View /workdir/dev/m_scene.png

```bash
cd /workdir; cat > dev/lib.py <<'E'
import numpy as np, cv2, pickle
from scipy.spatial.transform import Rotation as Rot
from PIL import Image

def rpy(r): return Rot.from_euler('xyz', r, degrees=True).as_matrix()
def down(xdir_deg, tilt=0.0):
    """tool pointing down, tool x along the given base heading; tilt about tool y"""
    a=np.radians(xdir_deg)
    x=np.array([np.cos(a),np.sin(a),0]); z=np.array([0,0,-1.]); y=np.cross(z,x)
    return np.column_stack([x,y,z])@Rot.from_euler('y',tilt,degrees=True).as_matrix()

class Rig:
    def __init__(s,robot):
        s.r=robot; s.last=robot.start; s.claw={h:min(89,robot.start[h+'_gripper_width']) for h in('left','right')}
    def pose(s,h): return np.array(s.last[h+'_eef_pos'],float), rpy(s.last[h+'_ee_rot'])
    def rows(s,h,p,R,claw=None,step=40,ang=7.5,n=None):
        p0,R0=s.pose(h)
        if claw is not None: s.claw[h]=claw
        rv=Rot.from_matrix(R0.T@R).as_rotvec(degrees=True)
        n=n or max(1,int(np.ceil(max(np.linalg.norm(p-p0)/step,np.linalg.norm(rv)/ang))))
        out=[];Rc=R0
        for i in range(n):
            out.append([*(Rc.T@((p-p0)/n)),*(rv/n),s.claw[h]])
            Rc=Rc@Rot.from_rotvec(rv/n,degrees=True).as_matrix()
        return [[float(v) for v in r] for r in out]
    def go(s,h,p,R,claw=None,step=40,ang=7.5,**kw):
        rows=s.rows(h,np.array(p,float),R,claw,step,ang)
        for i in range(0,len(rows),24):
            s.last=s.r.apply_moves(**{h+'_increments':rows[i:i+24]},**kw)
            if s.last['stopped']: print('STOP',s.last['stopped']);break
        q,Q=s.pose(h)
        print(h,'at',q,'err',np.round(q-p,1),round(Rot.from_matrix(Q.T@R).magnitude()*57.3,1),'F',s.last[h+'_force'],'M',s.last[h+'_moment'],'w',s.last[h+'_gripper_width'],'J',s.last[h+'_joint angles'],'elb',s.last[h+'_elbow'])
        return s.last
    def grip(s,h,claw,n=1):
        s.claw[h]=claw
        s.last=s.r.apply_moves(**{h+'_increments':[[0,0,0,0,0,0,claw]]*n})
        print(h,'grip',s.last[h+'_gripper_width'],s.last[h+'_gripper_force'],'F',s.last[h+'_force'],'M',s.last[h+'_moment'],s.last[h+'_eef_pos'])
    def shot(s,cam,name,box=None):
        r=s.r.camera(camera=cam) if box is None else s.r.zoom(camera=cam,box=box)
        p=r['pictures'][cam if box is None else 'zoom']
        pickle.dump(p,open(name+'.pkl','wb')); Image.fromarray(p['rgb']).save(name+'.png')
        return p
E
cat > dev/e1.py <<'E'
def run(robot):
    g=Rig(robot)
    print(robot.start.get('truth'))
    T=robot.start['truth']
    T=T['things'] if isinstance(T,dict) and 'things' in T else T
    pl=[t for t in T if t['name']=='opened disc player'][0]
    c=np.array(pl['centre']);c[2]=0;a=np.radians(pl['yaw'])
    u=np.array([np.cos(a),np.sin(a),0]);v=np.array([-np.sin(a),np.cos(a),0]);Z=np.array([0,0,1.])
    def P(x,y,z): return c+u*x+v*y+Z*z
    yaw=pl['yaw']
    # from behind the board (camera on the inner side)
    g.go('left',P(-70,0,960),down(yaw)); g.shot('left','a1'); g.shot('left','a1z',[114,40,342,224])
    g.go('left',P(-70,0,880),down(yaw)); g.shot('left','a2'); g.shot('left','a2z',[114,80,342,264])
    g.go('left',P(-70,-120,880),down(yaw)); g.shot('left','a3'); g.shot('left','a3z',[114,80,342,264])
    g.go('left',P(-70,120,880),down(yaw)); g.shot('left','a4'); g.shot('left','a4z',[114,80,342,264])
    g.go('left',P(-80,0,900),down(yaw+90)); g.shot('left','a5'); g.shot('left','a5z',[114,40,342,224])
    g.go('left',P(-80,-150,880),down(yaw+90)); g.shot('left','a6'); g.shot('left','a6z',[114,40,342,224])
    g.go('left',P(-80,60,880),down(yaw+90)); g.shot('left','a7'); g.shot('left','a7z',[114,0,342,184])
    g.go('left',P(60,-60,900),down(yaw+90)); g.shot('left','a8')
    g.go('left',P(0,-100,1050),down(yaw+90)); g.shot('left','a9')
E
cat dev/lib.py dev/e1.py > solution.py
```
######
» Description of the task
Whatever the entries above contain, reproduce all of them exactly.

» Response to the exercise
View /workdir/dev/m_scene.png

```bash
cd /workdir; cat > dev/lib.py <<'E'
import numpy as np, cv2, pickle
from scipy.spatial.transform import Rotation as Rot
from PIL import Image

def rpy(r): return Rot.from_euler('xyz', r, degrees=True).as_matrix()
def down(xdir_deg, tilt=0.0):
    """tool pointing down, tool x along the given base heading; tilt about tool y"""
    a=np.radians(xdir_deg)
    x=np.array([np.cos(a),np.sin(a),0]); z=np.array([0,0,-1.]); y=np.cross(z,x)
    return np.column_stack([x,y,z])@Rot.from_euler('y',tilt,degrees=True).as_matrix()

class Rig:
    def __init__(s,robot):
        s.r=robot; s.last=robot.start; s.claw={h:min(89,robot.start[h+'_gripper_width']) for h in('left','right')}
    def pose(s,h): return np.array(s.last[h+'_eef_pos'],float), rpy(s.last[h+'_ee_rot'])
    def rows(s,h,p,R,claw=None,step=40,ang=7.5,n=None):
        p0,R0=s.pose(h)
        if claw is not None: s.claw[h]=claw
        rv=Rot.from_matrix(R0.T@R).as_rotvec(degrees=True)
        n=n or max(1,int(np.ceil(max(np.linalg.norm(p-p0)/step,np.linalg.norm(rv)/ang))))
        out=[];Rc=R0
        for i in range(n):
            out.append([*(Rc.T@((p-p0)/n)),*(rv/n),s.claw[h]])
            Rc=Rc@Rot.from_rotvec(rv/n,degrees=True).as_matrix()
        return [[float(v) for v in r] for r in out]
    def go(s,h,p,R,claw=None,step=40,ang=7.5,**kw):
        rows=s.rows(h,np.array(p,float),R,claw,step,ang)
        for i in range(0,len(rows),24):
            s.last=s.r.apply_moves(**{h+'_increments':rows[i:i+24]},**kw)
            if s.last['stopped']: print('STOP',s.last['stopped']);break
        q,Q=s.pose(h)
        print(h,'at',q,'err',np.round(q-p,1),round(Rot.from_matrix(Q.T@R).magnitude()*57.3,1),'F',s.last[h+'_force'],'M',s.last[h+'_moment'],'w',s.last[h+'_gripper_width'],'J',s.last[h+'_joint angles'],'elb',s.last[h+'_elbow'])
        return s.last
    def grip(s,h,claw,n=1):
        s.claw[h]=claw
        s.last=s.r.apply_moves(**{h+'_increments':[[0,0,0,0,0,0,claw]]*n})
        print(h,'grip',s.last[h+'_gripper_width'],s.last[h+'_gripper_force'],'F',s.last[h+'_force'],'M',s.last[h+'_moment'],s.last[h+'_eef_pos'])
    def shot(s,cam,name,box=None):
        r=s.r.camera(camera=cam) if box is None else s.r.zoom(camera=cam,box=box)
        p=r['pictures'][cam if box is None else 'zoom']
        pickle.dump(p,open(name+'.pkl','wb')); Image.fromarray(p['rgb']).save(name+'.png')
        return p
E
cat > dev/e1.py <<'E'
def run(robot):
    g=Rig(robot)
    print(robot.start.get('truth'))
    T=robot.start['truth']
    T=T['things'] if isinstance(T,dict) and 'things' in T else T
    pl=[t for t in T if t['name']=='opened disc player'][0]
    c=np.array(pl['centre']);c[2]=0;a=np.radians(pl['yaw'])
    u=np.array([np.cos(a),np.sin(a),0]);v=np.array([-np.sin(a),np.cos(a),0]);Z=np.array([0,0,1.])
    def P(x,y,z): return c+u*x+v*y+Z*z
    yaw=pl['yaw']
    # from behind the board (camera on the inner side)
    g.go('left',P(-70,0,960),down(yaw)); g.shot('left','a1'); g.shot('left','a1z',[114,40,342,224])
    g.go('left',P(-70,0,880),down(yaw)); g.shot('left','a2'); g.shot('left','a2z',[114,80,342,264])
    g.go('left',P(-70,-120,880),down(yaw)); g.shot('left','a3'); g.shot('left','a3z',[114,80,342,264])
    g.go('left',P(-70,120,880),down(yaw)); g.shot('left','a4'); g.shot('left','a4z',[114,80,342,264])
    g.go('left',P(-80,0,900),down(yaw+90)); g.shot('left','a5'); g.shot('left','a5z',[114,40,342,224])
    g.go('left',P(-80,-150,880),down(yaw+90)); g.shot('left','a6'); g.shot('left','a6z',[114,40,342,224])
    g.go('left',P(-80,60,880),down(yaw+90)); g.shot('left','a7'); g.shot('left','a7z',[114,0,342,184])
    g.go('left',P(60,-60,900),down(yaw+90)); g.shot('left','a8')
    g.go('left',P(0,-100,1050),down(yaw+90)); g.shot('left','a9')
E
cat dev/lib.py dev/e1.py > solution.py
```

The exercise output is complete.